Kompas.com - 28/07/2015, 13:14 WIB
|
EditorKistyarini
JAKARTA, KOMPAS.com - Ratusan warga yang hendak mengurus proses pencairan Kartu Jakarta Pintar (KJP) di Bank DKI yang berlokasi di Kecamatan Jatinegara, Jakarta Timur, Selasa (28/7/2015), merasa kecewa. Warga mengeluhkan proses pencairan yang berbelit-belit.

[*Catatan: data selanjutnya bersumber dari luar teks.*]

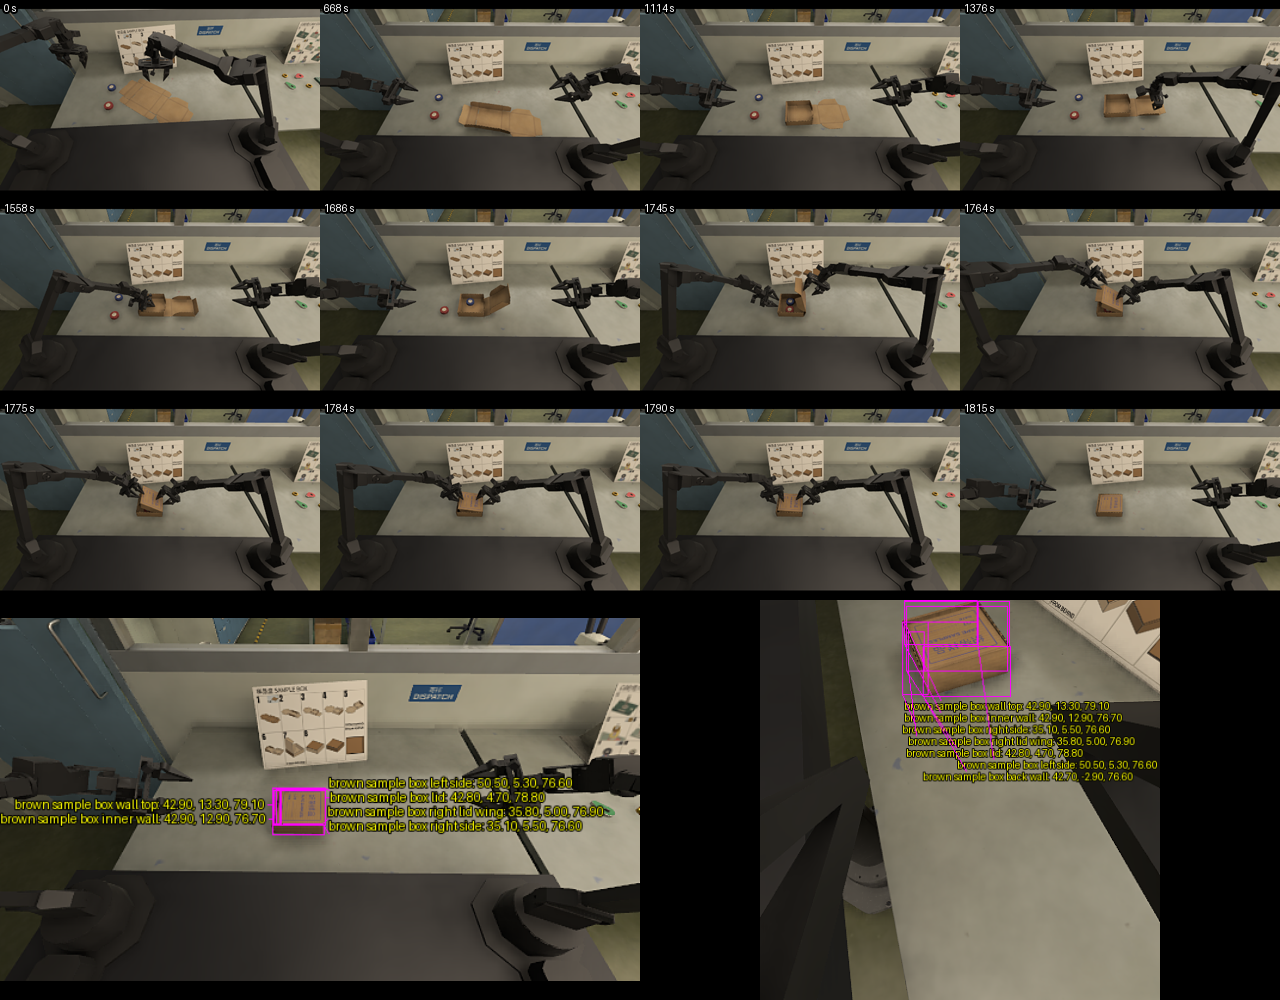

Sebagian besar warga yang hendak membelanjakan dana KJP untuk peralatan sekolah anak kecewa karena mereka hanya dapat belanja peralatan sekolah anak di Senayan. Warga keberatan karena lokasinya jauh.

Sebagian warga mengaku sudah pergi ke Senayan tetapi ditolak berbelanja di sana karena tidak memiliki "kartu ATM" KJP Bank DKI.

Salah satu warga Kampung Melayu, Jatinegara, Popi (36), harus gigit jari karena belum memiliki kartu dari Bank DKI tersebut. Ia berpikir, dengan membawa buku rekening, maka dia dapat berbelanja peralatan sekolah di Senayan.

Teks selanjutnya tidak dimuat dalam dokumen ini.